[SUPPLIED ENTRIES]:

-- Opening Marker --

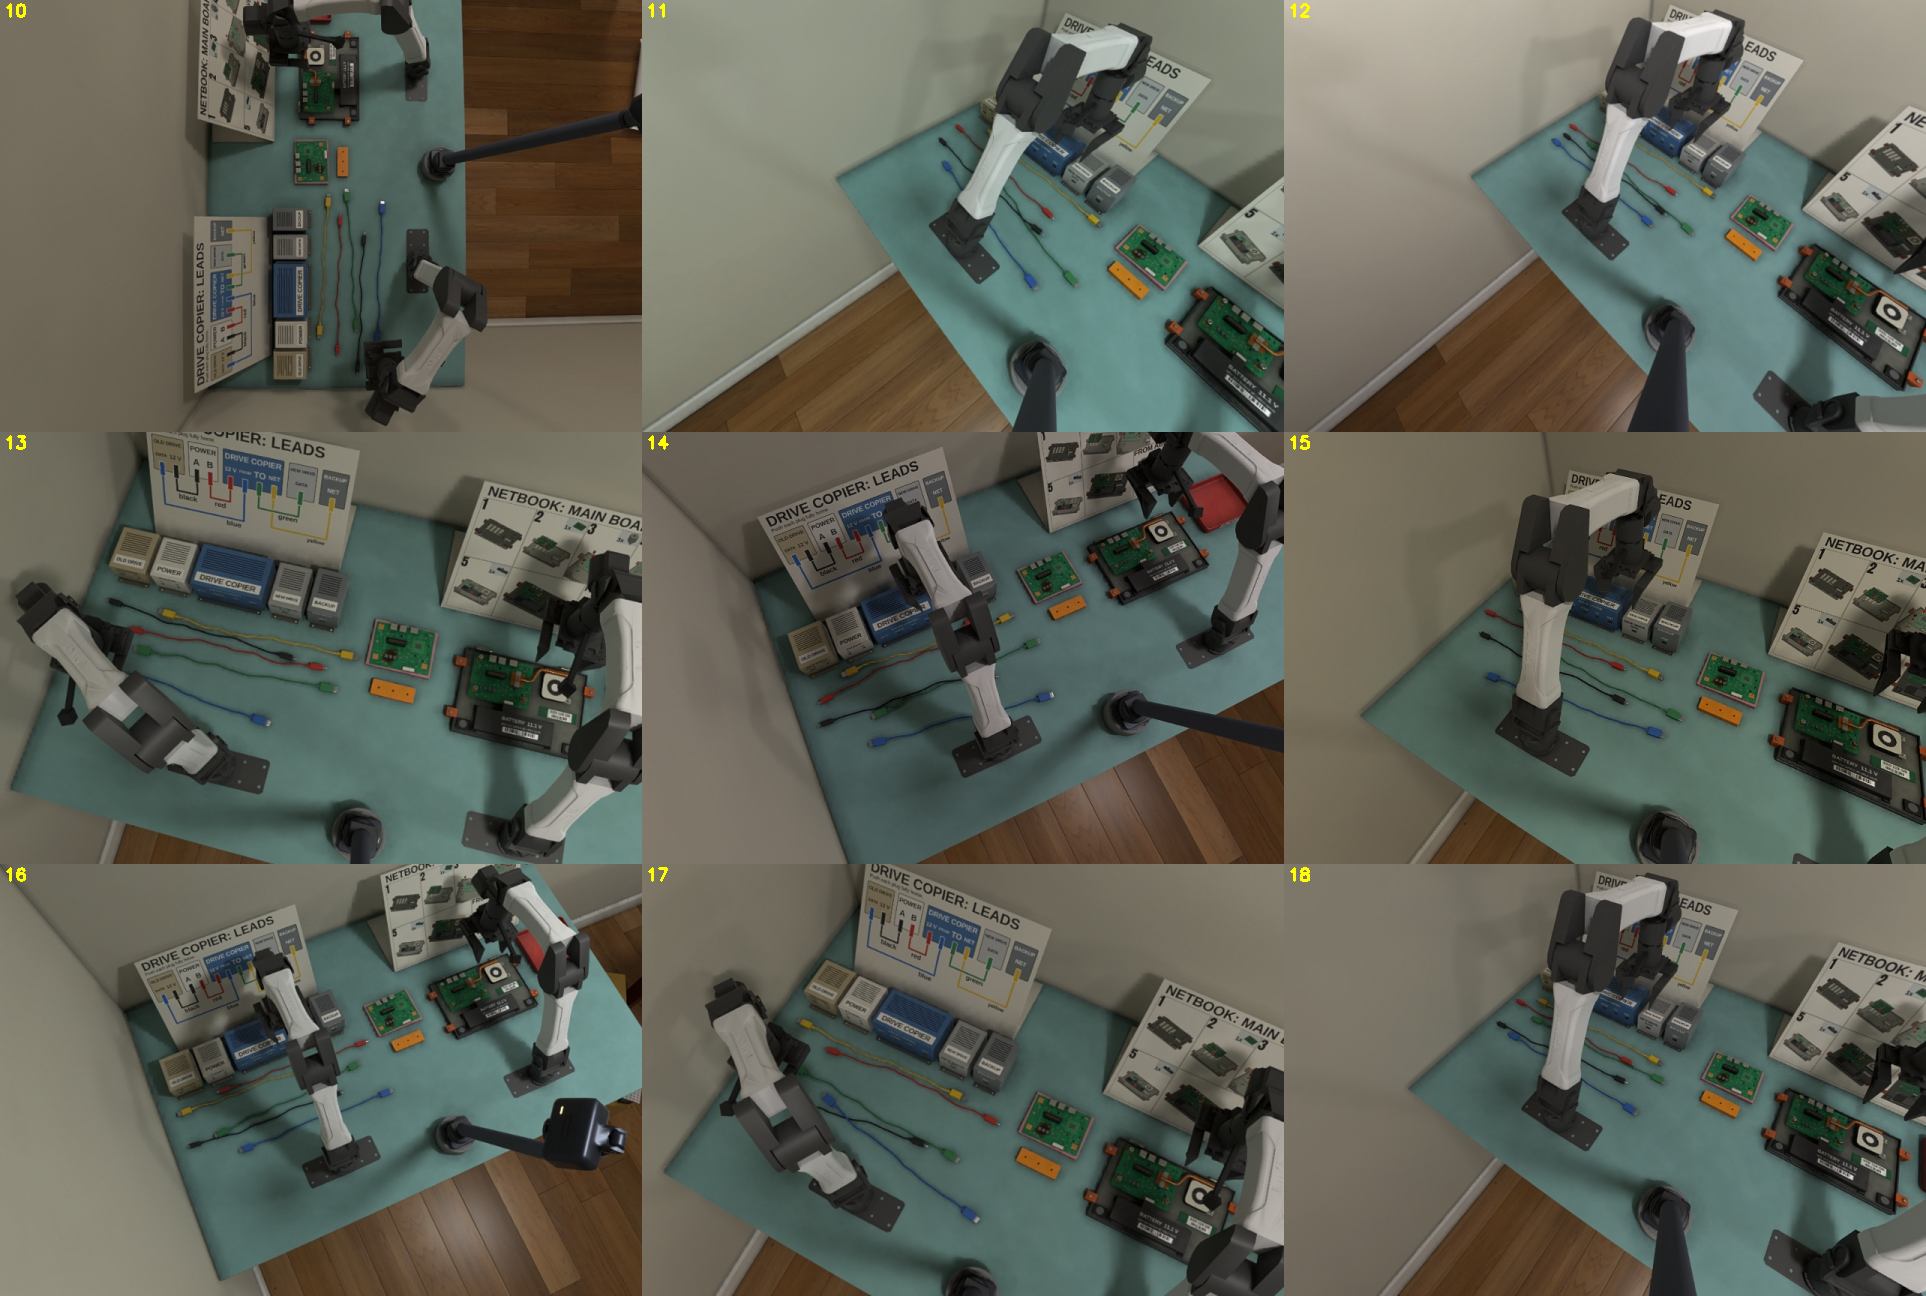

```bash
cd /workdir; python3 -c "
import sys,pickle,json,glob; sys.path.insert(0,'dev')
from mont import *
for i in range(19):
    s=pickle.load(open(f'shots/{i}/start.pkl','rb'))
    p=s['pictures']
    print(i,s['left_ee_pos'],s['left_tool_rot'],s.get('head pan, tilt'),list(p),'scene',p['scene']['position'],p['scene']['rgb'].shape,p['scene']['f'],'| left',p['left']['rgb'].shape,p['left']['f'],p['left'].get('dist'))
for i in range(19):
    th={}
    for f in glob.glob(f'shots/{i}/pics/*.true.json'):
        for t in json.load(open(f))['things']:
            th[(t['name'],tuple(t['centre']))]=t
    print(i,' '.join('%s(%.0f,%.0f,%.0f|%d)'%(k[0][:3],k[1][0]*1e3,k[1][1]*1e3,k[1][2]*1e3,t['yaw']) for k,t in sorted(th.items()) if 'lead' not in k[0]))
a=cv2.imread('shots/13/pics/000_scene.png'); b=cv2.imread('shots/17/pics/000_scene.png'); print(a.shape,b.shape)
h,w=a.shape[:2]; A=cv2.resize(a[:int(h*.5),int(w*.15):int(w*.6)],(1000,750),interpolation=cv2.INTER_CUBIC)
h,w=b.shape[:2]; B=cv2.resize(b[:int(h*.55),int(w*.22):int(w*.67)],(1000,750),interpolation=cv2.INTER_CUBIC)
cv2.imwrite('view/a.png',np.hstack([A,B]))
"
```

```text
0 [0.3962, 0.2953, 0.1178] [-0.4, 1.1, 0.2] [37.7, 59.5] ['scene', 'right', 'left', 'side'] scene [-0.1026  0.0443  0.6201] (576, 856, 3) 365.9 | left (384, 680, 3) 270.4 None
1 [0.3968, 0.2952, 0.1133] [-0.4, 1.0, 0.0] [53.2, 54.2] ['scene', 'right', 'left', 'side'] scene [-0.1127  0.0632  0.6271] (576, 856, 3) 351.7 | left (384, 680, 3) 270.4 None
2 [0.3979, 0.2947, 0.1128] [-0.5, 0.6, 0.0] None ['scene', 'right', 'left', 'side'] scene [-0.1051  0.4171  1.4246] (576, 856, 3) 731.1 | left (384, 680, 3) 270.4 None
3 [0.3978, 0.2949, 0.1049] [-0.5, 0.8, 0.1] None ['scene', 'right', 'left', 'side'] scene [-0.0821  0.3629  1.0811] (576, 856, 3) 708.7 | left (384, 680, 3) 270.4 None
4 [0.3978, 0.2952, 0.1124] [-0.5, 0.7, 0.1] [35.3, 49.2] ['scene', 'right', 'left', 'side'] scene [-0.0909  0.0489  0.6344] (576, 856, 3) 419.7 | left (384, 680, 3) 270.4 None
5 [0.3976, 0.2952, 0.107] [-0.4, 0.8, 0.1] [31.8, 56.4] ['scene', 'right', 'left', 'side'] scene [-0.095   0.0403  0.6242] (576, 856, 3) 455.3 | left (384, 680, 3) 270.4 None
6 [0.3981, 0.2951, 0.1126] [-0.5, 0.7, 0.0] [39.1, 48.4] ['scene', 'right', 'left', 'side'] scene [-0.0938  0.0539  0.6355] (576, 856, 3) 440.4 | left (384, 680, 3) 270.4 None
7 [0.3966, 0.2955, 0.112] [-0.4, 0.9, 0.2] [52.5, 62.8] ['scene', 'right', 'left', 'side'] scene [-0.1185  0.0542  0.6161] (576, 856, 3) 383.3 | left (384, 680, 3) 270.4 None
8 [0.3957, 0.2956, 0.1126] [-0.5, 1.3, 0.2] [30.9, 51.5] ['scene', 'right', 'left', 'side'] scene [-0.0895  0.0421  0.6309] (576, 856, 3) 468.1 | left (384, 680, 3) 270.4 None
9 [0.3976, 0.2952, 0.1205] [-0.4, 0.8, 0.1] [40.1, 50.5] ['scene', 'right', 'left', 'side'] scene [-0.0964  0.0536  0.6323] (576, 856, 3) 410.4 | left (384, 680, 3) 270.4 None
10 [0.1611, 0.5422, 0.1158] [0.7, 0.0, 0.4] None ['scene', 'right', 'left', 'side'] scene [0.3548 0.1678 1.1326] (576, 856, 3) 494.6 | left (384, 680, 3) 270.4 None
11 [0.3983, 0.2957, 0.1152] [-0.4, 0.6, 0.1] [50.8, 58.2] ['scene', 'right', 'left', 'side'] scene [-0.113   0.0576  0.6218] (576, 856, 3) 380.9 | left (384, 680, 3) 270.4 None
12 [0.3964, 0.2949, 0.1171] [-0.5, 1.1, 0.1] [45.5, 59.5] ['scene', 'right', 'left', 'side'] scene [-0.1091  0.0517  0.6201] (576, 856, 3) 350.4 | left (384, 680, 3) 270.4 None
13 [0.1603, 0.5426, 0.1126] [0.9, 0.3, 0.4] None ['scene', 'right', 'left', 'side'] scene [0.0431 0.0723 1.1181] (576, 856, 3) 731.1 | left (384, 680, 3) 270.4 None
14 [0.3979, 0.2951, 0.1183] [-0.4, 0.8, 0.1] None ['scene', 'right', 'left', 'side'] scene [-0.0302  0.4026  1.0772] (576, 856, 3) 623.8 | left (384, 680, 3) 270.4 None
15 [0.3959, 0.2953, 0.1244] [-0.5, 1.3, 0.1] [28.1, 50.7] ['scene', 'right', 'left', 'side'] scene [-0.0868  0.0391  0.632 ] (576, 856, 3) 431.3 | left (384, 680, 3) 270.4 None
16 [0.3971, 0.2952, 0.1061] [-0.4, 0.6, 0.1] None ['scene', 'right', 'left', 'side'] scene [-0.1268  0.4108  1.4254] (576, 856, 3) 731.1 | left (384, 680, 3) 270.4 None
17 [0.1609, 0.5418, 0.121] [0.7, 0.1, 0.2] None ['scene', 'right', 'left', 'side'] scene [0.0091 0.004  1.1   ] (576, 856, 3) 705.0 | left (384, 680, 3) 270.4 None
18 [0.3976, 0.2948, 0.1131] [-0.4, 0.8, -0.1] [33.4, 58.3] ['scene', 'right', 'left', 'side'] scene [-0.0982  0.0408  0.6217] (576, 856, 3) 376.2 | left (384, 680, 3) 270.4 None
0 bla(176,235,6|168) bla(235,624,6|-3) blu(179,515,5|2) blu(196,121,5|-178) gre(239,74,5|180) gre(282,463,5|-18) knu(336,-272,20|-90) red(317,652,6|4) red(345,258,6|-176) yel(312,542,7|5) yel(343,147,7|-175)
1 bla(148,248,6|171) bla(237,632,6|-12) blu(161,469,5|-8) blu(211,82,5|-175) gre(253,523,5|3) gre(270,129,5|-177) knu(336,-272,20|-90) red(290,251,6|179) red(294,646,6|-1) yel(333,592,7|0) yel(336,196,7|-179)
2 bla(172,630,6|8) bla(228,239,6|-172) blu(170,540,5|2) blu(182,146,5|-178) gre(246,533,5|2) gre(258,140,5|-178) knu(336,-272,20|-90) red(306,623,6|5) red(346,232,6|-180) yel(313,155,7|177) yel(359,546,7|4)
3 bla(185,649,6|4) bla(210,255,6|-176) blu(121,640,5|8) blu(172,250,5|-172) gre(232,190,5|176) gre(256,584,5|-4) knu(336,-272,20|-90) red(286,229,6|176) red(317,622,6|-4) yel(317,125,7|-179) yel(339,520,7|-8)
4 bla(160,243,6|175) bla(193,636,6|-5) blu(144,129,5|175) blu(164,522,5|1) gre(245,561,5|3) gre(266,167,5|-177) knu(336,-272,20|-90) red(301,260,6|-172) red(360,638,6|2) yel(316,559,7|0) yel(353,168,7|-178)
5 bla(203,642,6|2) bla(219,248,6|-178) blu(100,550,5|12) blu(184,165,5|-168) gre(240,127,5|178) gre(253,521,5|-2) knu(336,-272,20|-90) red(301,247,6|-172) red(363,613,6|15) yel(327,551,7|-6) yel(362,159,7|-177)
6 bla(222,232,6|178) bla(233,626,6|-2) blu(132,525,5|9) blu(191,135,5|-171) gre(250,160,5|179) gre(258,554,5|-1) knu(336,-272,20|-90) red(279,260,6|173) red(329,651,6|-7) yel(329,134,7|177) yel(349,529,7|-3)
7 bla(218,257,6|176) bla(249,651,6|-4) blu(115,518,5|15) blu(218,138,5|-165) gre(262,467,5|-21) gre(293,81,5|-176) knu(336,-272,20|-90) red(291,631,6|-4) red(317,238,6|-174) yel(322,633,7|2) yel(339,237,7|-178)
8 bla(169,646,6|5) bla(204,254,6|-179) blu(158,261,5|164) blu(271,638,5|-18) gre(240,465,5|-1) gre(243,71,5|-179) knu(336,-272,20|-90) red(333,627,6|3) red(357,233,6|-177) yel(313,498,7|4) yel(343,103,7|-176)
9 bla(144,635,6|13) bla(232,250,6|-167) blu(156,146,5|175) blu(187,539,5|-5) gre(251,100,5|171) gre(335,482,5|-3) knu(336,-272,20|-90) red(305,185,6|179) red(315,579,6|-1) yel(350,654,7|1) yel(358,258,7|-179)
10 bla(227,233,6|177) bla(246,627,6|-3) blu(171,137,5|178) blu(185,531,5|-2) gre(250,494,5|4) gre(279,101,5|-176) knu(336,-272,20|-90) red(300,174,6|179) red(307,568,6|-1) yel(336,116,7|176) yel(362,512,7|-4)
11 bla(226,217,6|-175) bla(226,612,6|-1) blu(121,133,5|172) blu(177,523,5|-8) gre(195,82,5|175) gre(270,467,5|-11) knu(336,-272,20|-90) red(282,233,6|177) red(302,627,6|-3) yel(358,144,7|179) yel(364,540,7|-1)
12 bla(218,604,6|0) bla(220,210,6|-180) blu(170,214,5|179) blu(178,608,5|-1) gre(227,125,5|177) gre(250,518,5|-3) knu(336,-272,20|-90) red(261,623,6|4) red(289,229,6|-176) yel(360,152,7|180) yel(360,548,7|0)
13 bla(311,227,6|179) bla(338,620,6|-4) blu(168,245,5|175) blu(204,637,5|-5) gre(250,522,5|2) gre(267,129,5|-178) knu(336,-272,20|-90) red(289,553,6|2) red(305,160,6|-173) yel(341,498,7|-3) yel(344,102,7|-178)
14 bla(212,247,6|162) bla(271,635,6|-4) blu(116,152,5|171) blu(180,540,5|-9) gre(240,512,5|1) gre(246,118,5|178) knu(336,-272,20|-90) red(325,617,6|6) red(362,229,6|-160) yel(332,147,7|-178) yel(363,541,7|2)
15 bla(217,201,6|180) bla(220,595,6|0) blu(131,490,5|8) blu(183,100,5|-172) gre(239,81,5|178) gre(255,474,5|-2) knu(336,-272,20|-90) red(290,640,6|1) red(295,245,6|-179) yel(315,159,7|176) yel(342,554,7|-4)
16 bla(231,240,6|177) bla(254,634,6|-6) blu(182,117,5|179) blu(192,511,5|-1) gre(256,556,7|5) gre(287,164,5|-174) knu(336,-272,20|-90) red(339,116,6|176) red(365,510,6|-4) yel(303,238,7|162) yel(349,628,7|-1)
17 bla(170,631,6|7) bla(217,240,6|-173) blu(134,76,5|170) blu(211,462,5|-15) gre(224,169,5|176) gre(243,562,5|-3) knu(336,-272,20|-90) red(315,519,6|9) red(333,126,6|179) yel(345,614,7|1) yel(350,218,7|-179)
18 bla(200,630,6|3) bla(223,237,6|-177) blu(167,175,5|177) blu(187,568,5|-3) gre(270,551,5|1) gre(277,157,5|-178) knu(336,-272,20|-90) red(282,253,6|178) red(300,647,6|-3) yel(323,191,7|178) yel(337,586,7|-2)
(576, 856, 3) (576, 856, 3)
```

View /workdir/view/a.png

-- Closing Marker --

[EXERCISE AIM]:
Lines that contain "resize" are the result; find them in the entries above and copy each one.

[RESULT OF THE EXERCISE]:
h,w=a.shape[:2]; A=cv2.resize(a[:int(h*.5),int(w*.15):int(w*.6)],(1000,750),interpolation=cv2.INTER_CUBIC)
h,w=b.shape[:2]; B=cv2.resize(b[:int(h*.55),int(w*.22):int(w*.67)],(1000,750),interpolation=cv2.INTER_CUBIC)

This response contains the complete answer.